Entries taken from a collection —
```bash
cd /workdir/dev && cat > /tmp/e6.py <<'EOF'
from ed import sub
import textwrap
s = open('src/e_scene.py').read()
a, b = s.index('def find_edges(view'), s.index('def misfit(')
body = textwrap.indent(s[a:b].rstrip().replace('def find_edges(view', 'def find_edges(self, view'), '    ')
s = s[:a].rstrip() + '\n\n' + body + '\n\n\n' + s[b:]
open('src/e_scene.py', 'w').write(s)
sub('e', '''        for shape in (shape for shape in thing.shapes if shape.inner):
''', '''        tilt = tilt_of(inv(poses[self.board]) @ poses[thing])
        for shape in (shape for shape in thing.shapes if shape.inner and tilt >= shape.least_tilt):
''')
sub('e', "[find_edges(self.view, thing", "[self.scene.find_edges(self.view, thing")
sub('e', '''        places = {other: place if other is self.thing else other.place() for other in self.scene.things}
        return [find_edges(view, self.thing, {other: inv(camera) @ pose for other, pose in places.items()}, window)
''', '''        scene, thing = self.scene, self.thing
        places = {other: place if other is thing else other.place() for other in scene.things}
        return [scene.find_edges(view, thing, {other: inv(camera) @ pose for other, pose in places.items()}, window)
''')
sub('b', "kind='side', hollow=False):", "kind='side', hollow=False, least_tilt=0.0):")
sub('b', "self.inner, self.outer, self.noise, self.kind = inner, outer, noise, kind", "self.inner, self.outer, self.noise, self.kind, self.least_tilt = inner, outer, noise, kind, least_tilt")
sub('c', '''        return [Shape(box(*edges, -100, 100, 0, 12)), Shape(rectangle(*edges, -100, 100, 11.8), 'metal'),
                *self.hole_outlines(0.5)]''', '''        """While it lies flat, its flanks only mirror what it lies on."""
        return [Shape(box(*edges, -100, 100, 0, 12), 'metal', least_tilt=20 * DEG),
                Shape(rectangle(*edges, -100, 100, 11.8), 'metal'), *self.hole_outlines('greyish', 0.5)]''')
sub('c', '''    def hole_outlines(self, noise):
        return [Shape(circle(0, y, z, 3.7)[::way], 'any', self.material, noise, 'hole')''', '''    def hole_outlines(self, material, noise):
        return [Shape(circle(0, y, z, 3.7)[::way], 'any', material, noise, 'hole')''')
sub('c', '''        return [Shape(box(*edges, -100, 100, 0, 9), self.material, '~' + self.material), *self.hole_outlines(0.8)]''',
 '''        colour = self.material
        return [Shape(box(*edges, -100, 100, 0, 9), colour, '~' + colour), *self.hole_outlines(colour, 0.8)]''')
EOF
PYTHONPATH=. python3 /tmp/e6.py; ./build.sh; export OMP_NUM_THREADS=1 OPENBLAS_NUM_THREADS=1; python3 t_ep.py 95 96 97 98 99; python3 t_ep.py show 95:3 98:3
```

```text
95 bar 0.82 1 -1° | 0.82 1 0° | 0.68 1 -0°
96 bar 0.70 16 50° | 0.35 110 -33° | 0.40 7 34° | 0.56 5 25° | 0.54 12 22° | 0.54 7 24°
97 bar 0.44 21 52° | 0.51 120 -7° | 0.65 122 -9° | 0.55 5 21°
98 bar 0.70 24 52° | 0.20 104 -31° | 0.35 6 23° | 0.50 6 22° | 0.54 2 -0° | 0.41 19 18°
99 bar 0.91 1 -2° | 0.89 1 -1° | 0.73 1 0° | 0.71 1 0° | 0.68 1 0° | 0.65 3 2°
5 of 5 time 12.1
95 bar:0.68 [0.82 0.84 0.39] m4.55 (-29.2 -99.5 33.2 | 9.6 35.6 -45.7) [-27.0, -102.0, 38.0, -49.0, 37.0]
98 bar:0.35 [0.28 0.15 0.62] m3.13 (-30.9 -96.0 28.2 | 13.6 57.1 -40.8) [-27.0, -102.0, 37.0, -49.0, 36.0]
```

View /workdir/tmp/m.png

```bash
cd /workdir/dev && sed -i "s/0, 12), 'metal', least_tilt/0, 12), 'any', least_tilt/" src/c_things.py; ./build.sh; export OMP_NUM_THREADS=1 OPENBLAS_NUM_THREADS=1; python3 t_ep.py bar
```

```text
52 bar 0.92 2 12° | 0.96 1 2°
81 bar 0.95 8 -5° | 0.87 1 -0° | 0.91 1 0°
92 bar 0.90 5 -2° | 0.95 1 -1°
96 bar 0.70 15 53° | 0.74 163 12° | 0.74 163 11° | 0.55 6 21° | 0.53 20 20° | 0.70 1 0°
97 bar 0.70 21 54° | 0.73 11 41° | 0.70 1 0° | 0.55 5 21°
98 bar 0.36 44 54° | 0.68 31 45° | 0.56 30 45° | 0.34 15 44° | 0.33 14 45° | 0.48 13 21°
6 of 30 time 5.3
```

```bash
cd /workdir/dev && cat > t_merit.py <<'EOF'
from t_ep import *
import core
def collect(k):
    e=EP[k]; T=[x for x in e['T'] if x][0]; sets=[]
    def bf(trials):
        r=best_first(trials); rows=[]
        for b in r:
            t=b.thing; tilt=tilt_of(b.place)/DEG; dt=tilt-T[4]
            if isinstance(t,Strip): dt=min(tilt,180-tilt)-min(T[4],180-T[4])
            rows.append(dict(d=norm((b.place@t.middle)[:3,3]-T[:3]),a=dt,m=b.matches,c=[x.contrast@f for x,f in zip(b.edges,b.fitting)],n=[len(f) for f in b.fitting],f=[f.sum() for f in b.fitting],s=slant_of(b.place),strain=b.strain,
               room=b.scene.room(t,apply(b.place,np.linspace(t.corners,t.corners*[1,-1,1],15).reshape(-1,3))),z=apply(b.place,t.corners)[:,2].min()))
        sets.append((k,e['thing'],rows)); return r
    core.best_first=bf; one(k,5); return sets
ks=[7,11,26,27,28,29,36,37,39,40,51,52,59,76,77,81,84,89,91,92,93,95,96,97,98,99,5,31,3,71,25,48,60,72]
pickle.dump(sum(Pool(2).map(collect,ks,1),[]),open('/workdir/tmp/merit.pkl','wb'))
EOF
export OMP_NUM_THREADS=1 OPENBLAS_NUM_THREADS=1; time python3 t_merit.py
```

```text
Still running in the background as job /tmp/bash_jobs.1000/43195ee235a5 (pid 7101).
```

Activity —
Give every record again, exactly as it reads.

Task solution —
```bash
cd /workdir/dev && cat > /tmp/e6.py <<'EOF'
from ed import sub
import textwrap
s = open('src/e_scene.py').read()
a, b = s.index('def find_edges(view'), s.index('def misfit(')
body = textwrap.indent(s[a:b].rstrip().replace('def find_edges(view', 'def find_edges(self, view'), '    ')
s = s[:a].rstrip() + '\n\n' + body + '\n\n\n' + s[b:]
open('src/e_scene.py', 'w').write(s)
sub('e', '''        for shape in (shape for shape in thing.shapes if shape.inner):
''', '''        tilt = tilt_of(inv(poses[self.board]) @ poses[thing])
        for shape in (shape for shape in thing.shapes if shape.inner and tilt >= shape.least_tilt):
''')
sub('e', "[find_edges(self.view, thing", "[self.scene.find_edges(self.view, thing")
sub('e', '''        places = {other: place if other is self.thing else other.place() for other in self.scene.things}
        return [find_edges(view, self.thing, {other: inv(camera) @ pose for other, pose in places.items()}, window)
''', '''        scene, thing = self.scene, self.thing
        places = {other: place if other is thing else other.place() for other in scene.things}
        return [scene.find_edges(view, thing, {other: inv(camera) @ pose for other, pose in places.items()}, window)
''')
sub('b', "kind='side', hollow=False):", "kind='side', hollow=False, least_tilt=0.0):")
sub('b', "self.inner, self.outer, self.noise, self.kind = inner, outer, noise, kind", "self.inner, self.outer, self.noise, self.kind, self.least_tilt = inner, outer, noise, kind, least_tilt")
sub('c', '''        return [Shape(box(*edges, -100, 100, 0, 12)), Shape(rectangle(*edges, -100, 100, 11.8), 'metal'),
                *self.hole_outlines(0.5)]''', '''        """While it lies flat, its flanks only mirror what it lies on."""
        return [Shape(box(*edges, -100, 100, 0, 12), 'metal', least_tilt=20 * DEG),
                Shape(rectangle(*edges, -100, 100, 11.8), 'metal'), *self.hole_outlines('greyish', 0.5)]''')
sub('c', '''    def hole_outlines(self, noise):
        return [Shape(circle(0, y, z, 3.7)[::way], 'any', self.material, noise, 'hole')''', '''    def hole_outlines(self, material, noise):
        return [Shape(circle(0, y, z, 3.7)[::way], 'any', material, noise, 'hole')''')
sub('c', '''        return [Shape(box(*edges, -100, 100, 0, 9), self.material, '~' + self.material), *self.hole_outlines(0.8)]''',
 '''        colour = self.material
        return [Shape(box(*edges, -100, 100, 0, 9), colour, '~' + colour), *self.hole_outlines(colour, 0.8)]''')
EOF
PYTHONPATH=. python3 /tmp/e6.py; ./build.sh; export OMP_NUM_THREADS=1 OPENBLAS_NUM_THREADS=1; python3 t_ep.py 95 96 97 98 99; python3 t_ep.py show 95:3 98:3
```

```text
95 bar 0.82 1 -1° | 0.82 1 0° | 0.68 1 -0°
96 bar 0.70 16 50° | 0.35 110 -33° | 0.40 7 34° | 0.56 5 25° | 0.54 12 22° | 0.54 7 24°
97 bar 0.44 21 52° | 0.51 120 -7° | 0.65 122 -9° | 0.55 5 21°
98 bar 0.70 24 52° | 0.20 104 -31° | 0.35 6 23° | 0.50 6 22° | 0.54 2 -0° | 0.41 19 18°
99 bar 0.91 1 -2° | 0.89 1 -1° | 0.73 1 0° | 0.71 1 0° | 0.68 1 0° | 0.65 3 2°
5 of 5 time 12.1
95 bar:0.68 [0.82 0.84 0.39] m4.55 (-29.2 -99.5 33.2 | 9.6 35.6 -45.7) [-27.0, -102.0, 38.0, -49.0, 37.0]
98 bar:0.35 [0.28 0.15 0.62] m3.13 (-30.9 -96.0 28.2 | 13.6 57.1 -40.8) [-27.0, -102.0, 37.0, -49.0, 36.0]
```

View /workdir/tmp/m.png

```bash
cd /workdir/dev && sed -i "s/0, 12), 'metal', least_tilt/0, 12), 'any', least_tilt/" src/c_things.py; ./build.sh; export OMP_NUM_THREADS=1 OPENBLAS_NUM_THREADS=1; python3 t_ep.py bar
```

```text
52 bar 0.92 2 12° | 0.96 1 2°
81 bar 0.95 8 -5° | 0.87 1 -0° | 0.91 1 0°
92 bar 0.90 5 -2° | 0.95 1 -1°
96 bar 0.70 15 53° | 0.74 163 12° | 0.74 163 11° | 0.55 6 21° | 0.53 20 20° | 0.70 1 0°
97 bar 0.70 21 54° | 0.73 11 41° | 0.70 1 0° | 0.55 5 21°
98 bar 0.36 44 54° | 0.68 31 45° | 0.56 30 45° | 0.34 15 44° | 0.33 14 45° | 0.48 13 21°
6 of 30 time 5.3
```

```bash
cd /workdir/dev && cat > t_merit.py <<'EOF'
from t_ep import *
import core
def collect(k):
    e=EP[k]; T=[x for x in e['T'] if x][0]; sets=[]
    def bf(trials):
        r=best_first(trials); rows=[]
        for b in r:
            t=b.thing; tilt=tilt_of(b.place)/DEG; dt=tilt-T[4]
            if isinstance(t,Strip): dt=min(tilt,180-tilt)-min(T[4],180-T[4])
            rows.append(dict(d=norm((b.place@t.middle)[:3,3]-T[:3]),a=dt,m=b.matches,c=[x.contrast@f for x,f in zip(b.edges,b.fitting)],n=[len(f) for f in b.fitting],f=[f.sum() for f in b.fitting],s=slant_of(b.place),strain=b.strain,
               room=b.scene.room(t,apply(b.place,np.linspace(t.corners,t.corners*[1,-1,1],15).reshape(-1,3))),z=apply(b.place,t.corners)[:,2].min()))
        sets.append((k,e['thing'],rows)); return r
    core.best_first=bf; one(k,5); return sets
ks=[7,11,26,27,28,29,36,37,39,40,51,52,59,76,77,81,84,89,91,92,93,95,96,97,98,99,5,31,3,71,25,48,60,72]
pickle.dump(sum(Pool(2).map(collect,ks,1),[]),open('/workdir/tmp/merit.pkl','wb'))
EOF
export OMP_NUM_THREADS=1 OPENBLAS_NUM_THREADS=1; time python3 t_merit.py
```

```text
Still running in the background as job /tmp/bash_jobs.1000/43195ee235a5 (pid 7101).
```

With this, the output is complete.